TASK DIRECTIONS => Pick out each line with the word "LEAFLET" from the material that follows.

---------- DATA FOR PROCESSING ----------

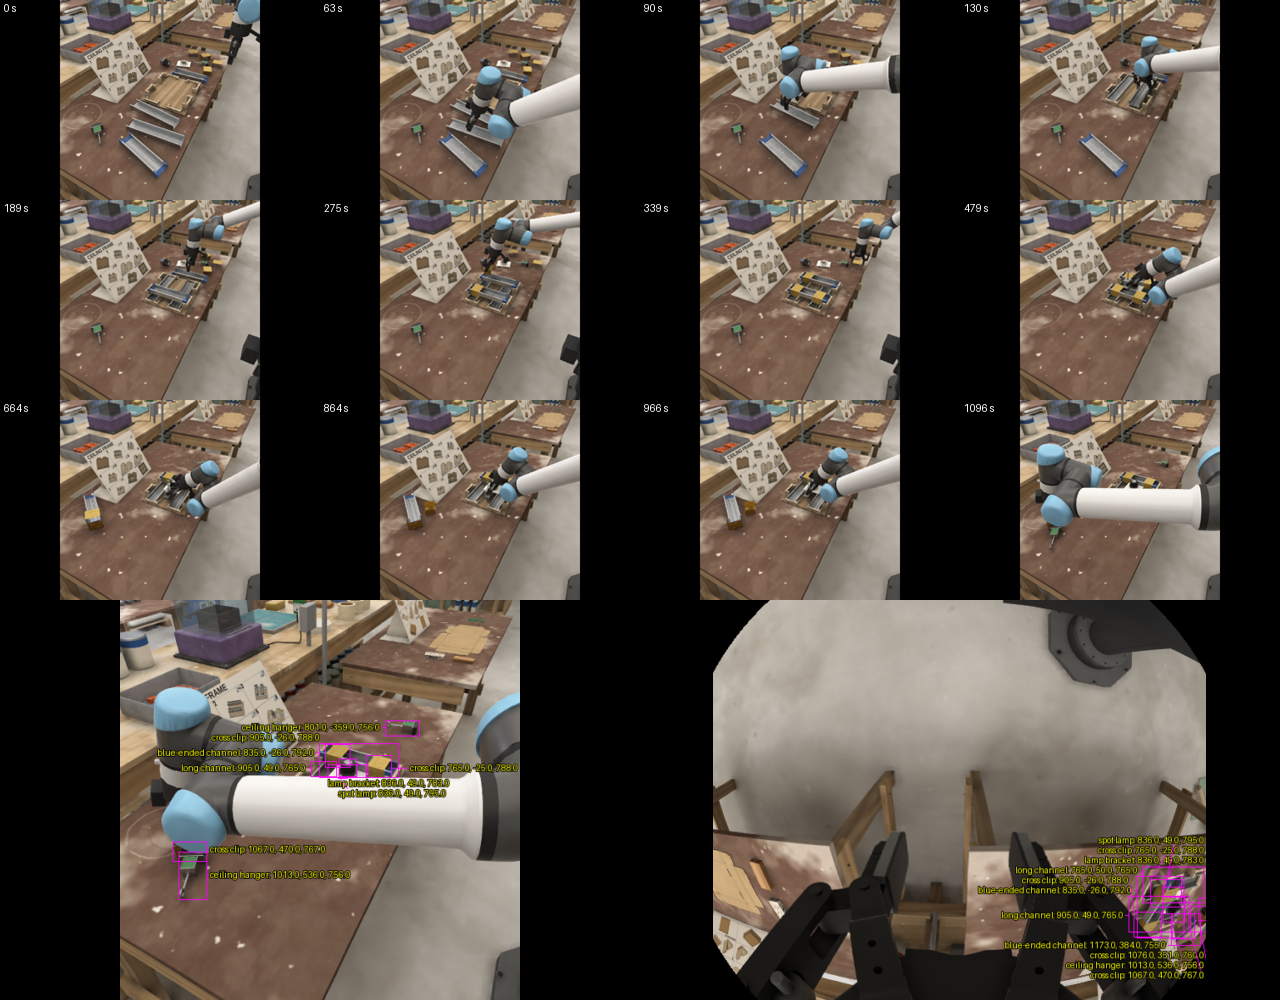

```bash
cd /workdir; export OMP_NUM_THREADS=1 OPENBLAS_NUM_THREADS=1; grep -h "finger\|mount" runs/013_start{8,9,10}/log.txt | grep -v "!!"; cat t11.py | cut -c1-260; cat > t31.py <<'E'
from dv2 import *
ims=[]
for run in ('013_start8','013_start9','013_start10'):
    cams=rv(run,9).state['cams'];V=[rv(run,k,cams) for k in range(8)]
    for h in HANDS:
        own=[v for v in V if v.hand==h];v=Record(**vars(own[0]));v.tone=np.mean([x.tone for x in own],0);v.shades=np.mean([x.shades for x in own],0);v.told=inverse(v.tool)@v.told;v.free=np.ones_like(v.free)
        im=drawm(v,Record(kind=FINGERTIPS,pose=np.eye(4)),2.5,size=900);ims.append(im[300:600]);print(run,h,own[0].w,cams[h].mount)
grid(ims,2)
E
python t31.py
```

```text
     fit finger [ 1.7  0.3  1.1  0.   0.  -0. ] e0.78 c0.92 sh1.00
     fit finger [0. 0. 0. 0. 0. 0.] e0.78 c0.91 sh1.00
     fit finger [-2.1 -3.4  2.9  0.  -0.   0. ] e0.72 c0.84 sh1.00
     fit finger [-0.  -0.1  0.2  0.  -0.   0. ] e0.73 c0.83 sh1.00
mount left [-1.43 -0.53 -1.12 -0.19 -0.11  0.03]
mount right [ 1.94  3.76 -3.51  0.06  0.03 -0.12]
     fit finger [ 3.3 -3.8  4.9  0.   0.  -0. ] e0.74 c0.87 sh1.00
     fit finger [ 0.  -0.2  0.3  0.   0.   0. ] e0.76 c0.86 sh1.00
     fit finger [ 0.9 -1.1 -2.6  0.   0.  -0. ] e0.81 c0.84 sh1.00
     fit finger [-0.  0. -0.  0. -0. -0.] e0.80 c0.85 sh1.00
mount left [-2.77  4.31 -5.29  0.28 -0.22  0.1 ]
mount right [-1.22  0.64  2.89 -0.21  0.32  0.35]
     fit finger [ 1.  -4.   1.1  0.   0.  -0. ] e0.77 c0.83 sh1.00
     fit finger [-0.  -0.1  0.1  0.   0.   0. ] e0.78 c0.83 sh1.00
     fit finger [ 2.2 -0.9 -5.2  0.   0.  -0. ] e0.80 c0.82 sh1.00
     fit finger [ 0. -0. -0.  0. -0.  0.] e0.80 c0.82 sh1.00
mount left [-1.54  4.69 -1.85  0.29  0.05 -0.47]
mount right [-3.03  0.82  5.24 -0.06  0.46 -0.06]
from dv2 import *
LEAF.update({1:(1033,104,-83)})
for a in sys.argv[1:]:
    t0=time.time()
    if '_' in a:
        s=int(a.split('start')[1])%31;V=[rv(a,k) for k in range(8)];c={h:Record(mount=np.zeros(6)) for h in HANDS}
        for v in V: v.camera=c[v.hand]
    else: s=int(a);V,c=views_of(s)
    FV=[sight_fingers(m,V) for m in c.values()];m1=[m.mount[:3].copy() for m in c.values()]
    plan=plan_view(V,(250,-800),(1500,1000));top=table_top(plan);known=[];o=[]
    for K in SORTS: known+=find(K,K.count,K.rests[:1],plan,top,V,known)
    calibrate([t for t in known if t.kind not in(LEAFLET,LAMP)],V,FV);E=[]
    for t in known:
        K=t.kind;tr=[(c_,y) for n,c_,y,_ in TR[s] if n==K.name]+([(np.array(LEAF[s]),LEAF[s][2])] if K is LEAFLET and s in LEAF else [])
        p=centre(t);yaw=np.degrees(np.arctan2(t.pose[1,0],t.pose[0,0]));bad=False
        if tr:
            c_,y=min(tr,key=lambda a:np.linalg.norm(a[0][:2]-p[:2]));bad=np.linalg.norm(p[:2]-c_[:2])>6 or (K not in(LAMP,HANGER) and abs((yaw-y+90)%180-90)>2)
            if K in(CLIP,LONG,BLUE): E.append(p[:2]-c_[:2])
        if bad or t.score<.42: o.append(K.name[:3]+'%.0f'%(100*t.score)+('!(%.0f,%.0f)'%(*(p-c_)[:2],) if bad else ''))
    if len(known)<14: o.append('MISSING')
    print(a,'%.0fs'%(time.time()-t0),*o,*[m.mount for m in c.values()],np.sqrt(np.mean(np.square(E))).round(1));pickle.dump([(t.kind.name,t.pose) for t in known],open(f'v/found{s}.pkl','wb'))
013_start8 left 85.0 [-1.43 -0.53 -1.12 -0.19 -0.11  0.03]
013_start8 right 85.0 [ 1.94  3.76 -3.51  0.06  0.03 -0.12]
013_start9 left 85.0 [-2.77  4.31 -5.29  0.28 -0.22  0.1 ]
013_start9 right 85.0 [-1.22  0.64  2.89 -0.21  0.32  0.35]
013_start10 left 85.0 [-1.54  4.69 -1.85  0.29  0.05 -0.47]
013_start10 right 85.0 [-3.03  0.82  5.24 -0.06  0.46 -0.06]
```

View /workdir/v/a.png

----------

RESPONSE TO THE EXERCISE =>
    calibrate([t for t in known if t.kind not in(LEAFLET,LAMP)],V,FV);E=[]
        K=t.kind;tr=[(c_,y) for n,c_,y,_ in TR[s] if n==K.name]+([(np.array(LEAF[s]),LEAF[s][2])] if K is LEAFLET and s in LEAF else [])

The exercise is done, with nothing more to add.